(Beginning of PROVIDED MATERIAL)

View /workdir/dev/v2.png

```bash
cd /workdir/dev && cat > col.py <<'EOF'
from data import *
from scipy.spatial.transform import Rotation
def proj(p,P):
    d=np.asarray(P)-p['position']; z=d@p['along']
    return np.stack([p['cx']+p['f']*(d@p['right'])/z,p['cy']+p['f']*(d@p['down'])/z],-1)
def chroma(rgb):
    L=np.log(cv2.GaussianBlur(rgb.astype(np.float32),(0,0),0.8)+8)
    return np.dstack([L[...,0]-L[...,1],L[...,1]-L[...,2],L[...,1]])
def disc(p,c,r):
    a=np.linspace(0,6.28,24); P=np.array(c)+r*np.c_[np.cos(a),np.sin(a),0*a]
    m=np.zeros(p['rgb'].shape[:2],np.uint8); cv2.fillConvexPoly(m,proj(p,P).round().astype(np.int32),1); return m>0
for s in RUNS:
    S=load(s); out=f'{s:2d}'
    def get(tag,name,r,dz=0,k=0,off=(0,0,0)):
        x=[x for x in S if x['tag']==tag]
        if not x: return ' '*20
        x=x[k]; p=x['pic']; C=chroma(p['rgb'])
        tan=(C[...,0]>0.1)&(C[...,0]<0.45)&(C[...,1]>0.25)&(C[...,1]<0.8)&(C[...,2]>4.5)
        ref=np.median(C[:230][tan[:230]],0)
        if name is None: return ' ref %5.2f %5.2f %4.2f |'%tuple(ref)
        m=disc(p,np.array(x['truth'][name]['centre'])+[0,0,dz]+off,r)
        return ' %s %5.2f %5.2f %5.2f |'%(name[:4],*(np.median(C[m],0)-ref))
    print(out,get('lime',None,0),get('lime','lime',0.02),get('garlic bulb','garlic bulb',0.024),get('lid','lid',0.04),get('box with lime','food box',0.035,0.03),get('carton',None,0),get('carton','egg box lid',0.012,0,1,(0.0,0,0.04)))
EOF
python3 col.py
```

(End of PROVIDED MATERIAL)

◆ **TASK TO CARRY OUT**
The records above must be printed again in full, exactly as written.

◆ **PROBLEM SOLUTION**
View /workdir/dev/v2.png

```bash
cd /workdir/dev && cat > col.py <<'EOF'
from data import *
from scipy.spatial.transform import Rotation
def proj(p,P):
    d=np.asarray(P)-p['position']; z=d@p['along']
    return np.stack([p['cx']+p['f']*(d@p['right'])/z,p['cy']+p['f']*(d@p['down'])/z],-1)
def chroma(rgb):
    L=np.log(cv2.GaussianBlur(rgb.astype(np.float32),(0,0),0.8)+8)
    return np.dstack([L[...,0]-L[...,1],L[...,1]-L[...,2],L[...,1]])
def disc(p,c,r):
    a=np.linspace(0,6.28,24); P=np.array(c)+r*np.c_[np.cos(a),np.sin(a),0*a]
    m=np.zeros(p['rgb'].shape[:2],np.uint8); cv2.fillConvexPoly(m,proj(p,P).round().astype(np.int32),1); return m>0
for s in RUNS:
    S=load(s); out=f'{s:2d}'
    def get(tag,name,r,dz=0,k=0,off=(0,0,0)):
        x=[x for x in S if x['tag']==tag]
        if not x: return ' '*20
        x=x[k]; p=x['pic']; C=chroma(p['rgb'])
        tan=(C[...,0]>0.1)&(C[...,0]<0.45)&(C[...,1]>0.25)&(C[...,1]<0.8)&(C[...,2]>4.5)
        ref=np.median(C[:230][tan[:230]],0)
        if name is None: return ' ref %5.2f %5.2f %4.2f |'%tuple(ref)
        m=disc(p,np.array(x['truth'][name]['centre'])+[0,0,dz]+off,r)
        return ' %s %5.2f %5.2f %5.2f |'%(name[:4],*(np.median(C[m],0)-ref))
    print(out,get('lime',None,0),get('lime','lime',0.02),get('garlic bulb','garlic bulb',0.024),get('lid','lid',0.04),get('box with lime','food box',0.035,0.03),get('carton',None,0),get('carton','egg box lid',0.012,0,1,(0.0,0,0.04)))
EOF
python3 col.py
```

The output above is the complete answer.